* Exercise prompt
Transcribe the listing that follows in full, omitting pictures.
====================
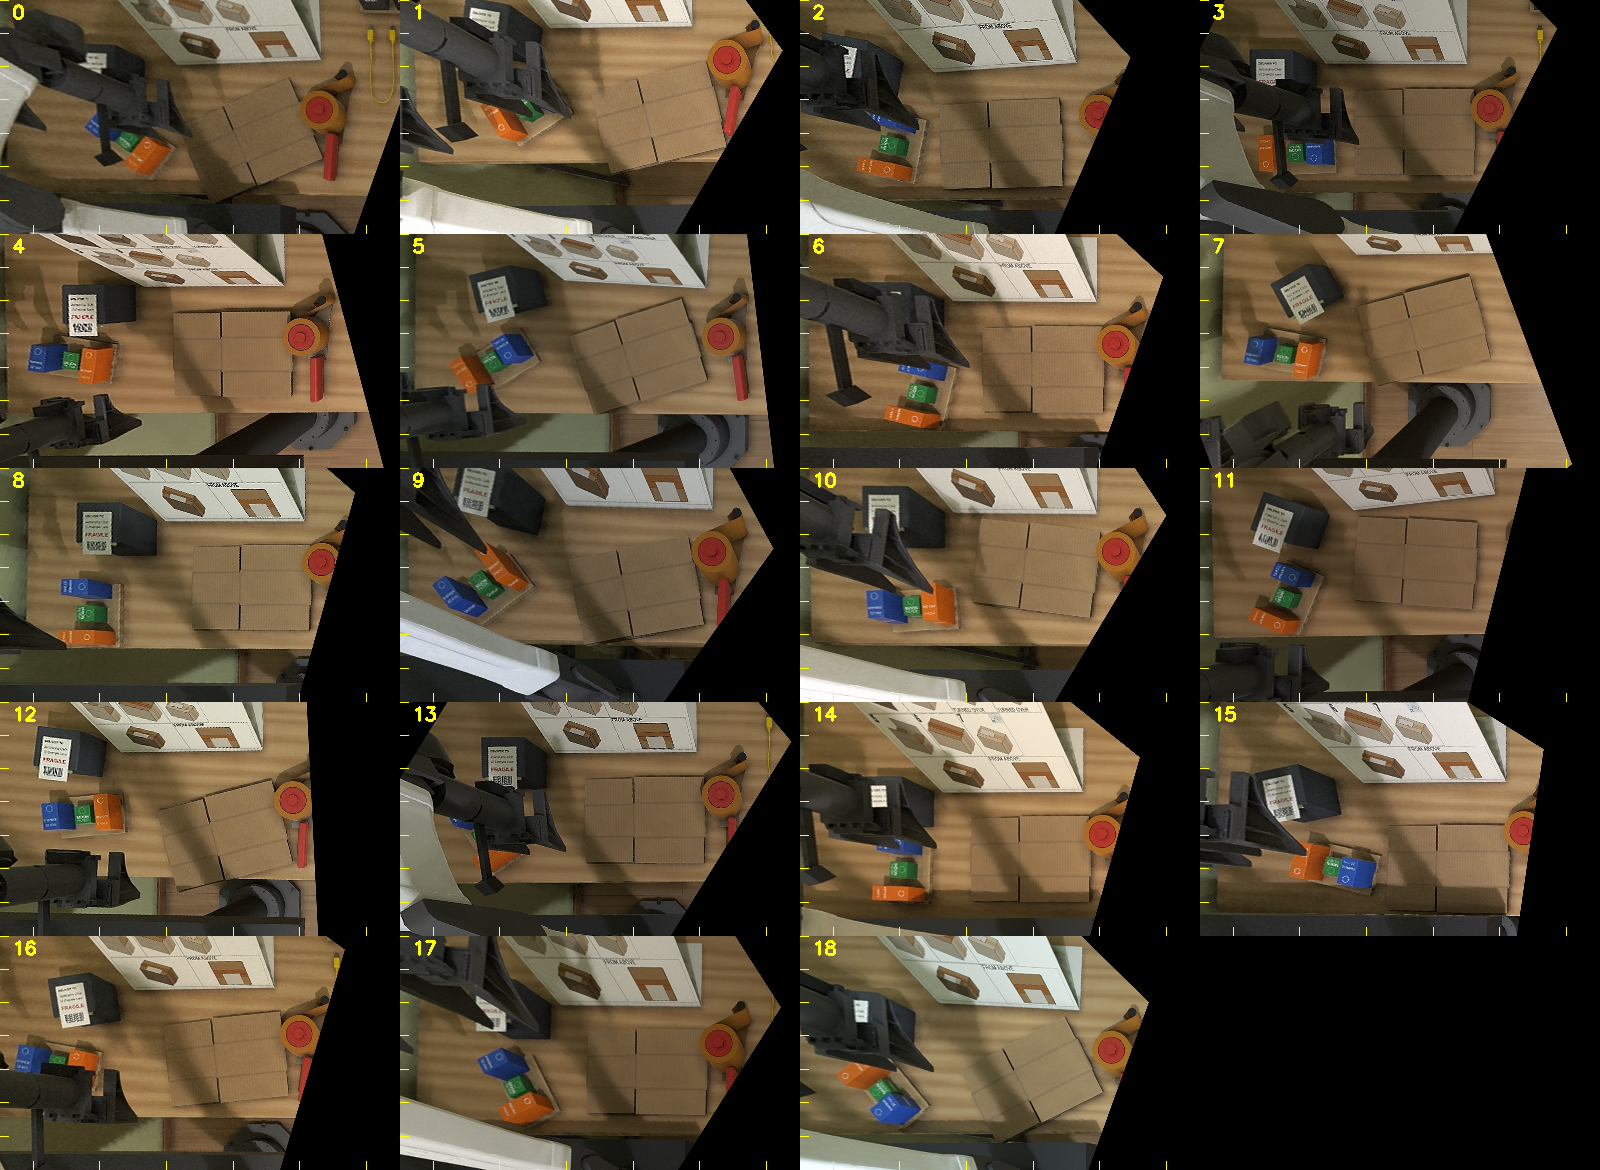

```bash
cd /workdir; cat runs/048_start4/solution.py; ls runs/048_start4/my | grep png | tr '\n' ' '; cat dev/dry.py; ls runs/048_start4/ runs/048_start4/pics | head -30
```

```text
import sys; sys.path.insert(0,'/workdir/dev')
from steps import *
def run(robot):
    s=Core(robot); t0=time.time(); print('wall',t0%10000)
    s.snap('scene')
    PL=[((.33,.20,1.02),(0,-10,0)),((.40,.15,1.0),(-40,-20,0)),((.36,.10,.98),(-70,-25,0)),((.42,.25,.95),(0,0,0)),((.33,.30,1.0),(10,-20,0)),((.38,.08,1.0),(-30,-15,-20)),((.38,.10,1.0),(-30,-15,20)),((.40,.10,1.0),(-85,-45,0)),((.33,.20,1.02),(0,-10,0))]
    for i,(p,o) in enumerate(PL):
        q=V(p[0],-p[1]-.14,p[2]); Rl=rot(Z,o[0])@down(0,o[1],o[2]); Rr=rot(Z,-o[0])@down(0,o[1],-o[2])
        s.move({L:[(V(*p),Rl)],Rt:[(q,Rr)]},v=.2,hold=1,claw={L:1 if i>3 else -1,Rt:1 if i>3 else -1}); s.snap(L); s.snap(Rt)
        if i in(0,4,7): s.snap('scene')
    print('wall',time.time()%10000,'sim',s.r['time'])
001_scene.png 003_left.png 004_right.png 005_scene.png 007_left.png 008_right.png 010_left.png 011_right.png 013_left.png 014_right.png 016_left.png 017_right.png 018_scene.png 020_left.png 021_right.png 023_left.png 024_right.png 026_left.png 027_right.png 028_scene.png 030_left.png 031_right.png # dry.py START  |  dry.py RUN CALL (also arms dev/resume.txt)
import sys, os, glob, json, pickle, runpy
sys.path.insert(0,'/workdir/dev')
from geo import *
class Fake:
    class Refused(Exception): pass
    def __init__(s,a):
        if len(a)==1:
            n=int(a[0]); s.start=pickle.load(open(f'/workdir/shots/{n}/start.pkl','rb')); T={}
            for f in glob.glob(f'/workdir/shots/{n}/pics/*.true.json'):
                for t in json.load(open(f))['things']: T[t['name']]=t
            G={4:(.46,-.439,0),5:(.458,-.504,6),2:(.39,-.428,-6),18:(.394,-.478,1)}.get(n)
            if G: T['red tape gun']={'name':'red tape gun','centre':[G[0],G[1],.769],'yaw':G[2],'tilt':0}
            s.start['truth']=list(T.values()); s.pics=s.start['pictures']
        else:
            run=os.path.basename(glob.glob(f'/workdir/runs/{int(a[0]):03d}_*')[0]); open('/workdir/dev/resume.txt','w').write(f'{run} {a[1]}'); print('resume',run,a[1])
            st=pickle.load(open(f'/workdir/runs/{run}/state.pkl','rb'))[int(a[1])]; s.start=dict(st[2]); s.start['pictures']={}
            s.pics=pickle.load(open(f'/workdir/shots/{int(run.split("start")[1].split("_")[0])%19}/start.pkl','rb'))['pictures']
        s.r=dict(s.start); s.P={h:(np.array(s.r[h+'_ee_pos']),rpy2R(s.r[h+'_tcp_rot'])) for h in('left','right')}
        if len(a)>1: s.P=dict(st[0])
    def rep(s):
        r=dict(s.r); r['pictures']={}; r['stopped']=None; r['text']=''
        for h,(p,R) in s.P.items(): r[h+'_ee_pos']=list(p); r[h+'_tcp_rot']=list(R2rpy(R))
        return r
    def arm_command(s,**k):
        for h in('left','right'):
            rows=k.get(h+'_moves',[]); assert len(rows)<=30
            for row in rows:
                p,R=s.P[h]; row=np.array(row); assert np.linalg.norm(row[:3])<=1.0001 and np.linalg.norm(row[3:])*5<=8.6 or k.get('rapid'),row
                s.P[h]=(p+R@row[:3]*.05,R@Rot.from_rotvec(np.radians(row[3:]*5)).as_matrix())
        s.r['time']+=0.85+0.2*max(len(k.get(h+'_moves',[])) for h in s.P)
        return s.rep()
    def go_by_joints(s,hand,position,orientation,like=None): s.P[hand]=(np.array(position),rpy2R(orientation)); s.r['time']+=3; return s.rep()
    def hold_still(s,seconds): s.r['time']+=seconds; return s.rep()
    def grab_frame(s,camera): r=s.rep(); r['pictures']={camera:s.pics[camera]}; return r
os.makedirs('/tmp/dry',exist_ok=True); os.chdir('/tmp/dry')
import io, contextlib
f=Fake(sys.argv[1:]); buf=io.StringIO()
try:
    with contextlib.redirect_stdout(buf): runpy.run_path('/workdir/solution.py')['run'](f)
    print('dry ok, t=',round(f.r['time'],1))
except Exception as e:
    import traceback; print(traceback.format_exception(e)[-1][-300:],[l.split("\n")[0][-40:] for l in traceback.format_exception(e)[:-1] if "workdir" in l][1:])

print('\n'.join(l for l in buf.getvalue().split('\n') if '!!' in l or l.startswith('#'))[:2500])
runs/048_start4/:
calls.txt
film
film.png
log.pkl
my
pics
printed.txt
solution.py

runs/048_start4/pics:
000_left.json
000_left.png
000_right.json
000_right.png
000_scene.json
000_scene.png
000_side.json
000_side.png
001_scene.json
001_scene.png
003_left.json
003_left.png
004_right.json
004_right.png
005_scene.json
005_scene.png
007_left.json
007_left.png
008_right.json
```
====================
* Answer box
```bash
cd /workdir; cat runs/048_start4/solution.py; ls runs/048_start4/my | grep png | tr '\n' ' '; cat dev/dry.py; ls runs/048_start4/ runs/048_start4/pics | head -30
```

```text
import sys; sys.path.insert(0,'/workdir/dev')
from steps import *
def run(robot):
    s=Core(robot); t0=time.time(); print('wall',t0%10000)
    s.snap('scene')
    PL=[((.33,.20,1.02),(0,-10,0)),((.40,.15,1.0),(-40,-20,0)),((.36,.10,.98),(-70,-25,0)),((.42,.25,.95),(0,0,0)),((.33,.30,1.0),(10,-20,0)),((.38,.08,1.0),(-30,-15,-20)),((.38,.10,1.0),(-30,-15,20)),((.40,.10,1.0),(-85,-45,0)),((.33,.20,1.02),(0,-10,0))]
    for i,(p,o) in enumerate(PL):
        q=V(p[0],-p[1]-.14,p[2]); Rl=rot(Z,o[0])@down(0,o[1],o[2]); Rr=rot(Z,-o[0])@down(0,o[1],-o[2])
        s.move({L:[(V(*p),Rl)],Rt:[(q,Rr)]},v=.2,hold=1,claw={L:1 if i>3 else -1,Rt:1 if i>3 else -1}); s.snap(L); s.snap(Rt)
        if i in(0,4,7): s.snap('scene')
    print('wall',time.time()%10000,'sim',s.r['time'])
001_scene.png 003_left.png 004_right.png 005_scene.png 007_left.png 008_right.png 010_left.png 011_right.png 013_left.png 014_right.png 016_left.png 017_right.png 018_scene.png 020_left.png 021_right.png 023_left.png 024_right.png 026_left.png 027_right.png 028_scene.png 030_left.png 031_right.png # dry.py START  |  dry.py RUN CALL (also arms dev/resume.txt)
import sys, os, glob, json, pickle, runpy
sys.path.insert(0,'/workdir/dev')
from geo import *
class Fake:
    class Refused(Exception): pass
    def __init__(s,a):
        if len(a)==1:
            n=int(a[0]); s.start=pickle.load(open(f'/workdir/shots/{n}/start.pkl','rb')); T={}
            for f in glob.glob(f'/workdir/shots/{n}/pics/*.true.json'):
                for t in json.load(open(f))['things']: T[t['name']]=t
            G={4:(.46,-.439,0),5:(.458,-.504,6),2:(.39,-.428,-6),18:(.394,-.478,1)}.get(n)
            if G: T['red tape gun']={'name':'red tape gun','centre':[G[0],G[1],.769],'yaw':G[2],'tilt':0}
            s.start['truth']=list(T.values()); s.pics=s.start['pictures']
        else:
            run=os.path.basename(glob.glob(f'/workdir/runs/{int(a[0]):03d}_*')[0]); open('/workdir/dev/resume.txt','w').write(f'{run} {a[1]}'); print('resume',run,a[1])
            st=pickle.load(open(f'/workdir/runs/{run}/state.pkl','rb'))[int(a[1])]; s.start=dict(st[2]); s.start['pictures']={}
            s.pics=pickle.load(open(f'/workdir/shots/{int(run.split("start")[1].split("_")[0])%19}/start.pkl','rb'))['pictures']
        s.r=dict(s.start); s.P={h:(np.array(s.r[h+'_ee_pos']),rpy2R(s.r[h+'_tcp_rot'])) for h in('left','right')}
        if len(a)>1: s.P=dict(st[0])
    def rep(s):
        r=dict(s.r); r['pictures']={}; r['stopped']=None; r['text']=''
        for h,(p,R) in s.P.items(): r[h+'_ee_pos']=list(p); r[h+'_tcp_rot']=list(R2rpy(R))
        return r
    def arm_command(s,**k):
        for h in('left','right'):
            rows=k.get(h+'_moves',[]); assert len(rows)<=30
            for row in rows:
                p,R=s.P[h]; row=np.array(row); assert np.linalg.norm(row[:3])<=1.0001 and np.linalg.norm(row[3:])*5<=8.6 or k.get('rapid'),row
                s.P[h]=(p+R@row[:3]*.05,R@Rot.from_rotvec(np.radians(row[3:]*5)).as_matrix())
        s.r['time']+=0.85+0.2*max(len(k.get(h+'_moves',[])) for h in s.P)
        return s.rep()
    def go_by_joints(s,hand,position,orientation,like=None): s.P[hand]=(np.array(position),rpy2R(orientation)); s.r['time']+=3; return s.rep()
    def hold_still(s,seconds): s.r['time']+=seconds; return s.rep()
    def grab_frame(s,camera): r=s.rep(); r['pictures']={camera:s.pics[camera]}; return r
os.makedirs('/tmp/dry',exist_ok=True); os.chdir('/tmp/dry')
import io, contextlib
f=Fake(sys.argv[1:]); buf=io.StringIO()
try:
    with contextlib.redirect_stdout(buf): runpy.run_path('/workdir/solution.py')['run'](f)
    print('dry ok, t=',round(f.r['time'],1))
except Exception as e:
    import traceback; print(traceback.format_exception(e)[-1][-300:],[l.split("\n")[0][-40:] for l in traceback.format_exception(e)[:-1] if "workdir" in l][1:])

print('\n'.join(l for l in buf.getvalue().split('\n') if '!!' in l or l.startswith('#'))[:2500])
runs/048_start4/:
calls.txt
film
film.png
log.pkl
my
pics
printed.txt
solution.py

runs/048_start4/pics:
000_left.json
000_left.png
000_right.json
000_right.png
000_scene.json
000_scene.png
000_side.json
000_side.png
001_scene.json
001_scene.png
003_left.json
003_left.png
004_right.json
004_right.png
005_scene.json
005_scene.png
007_left.json
007_left.png
008_right.json
```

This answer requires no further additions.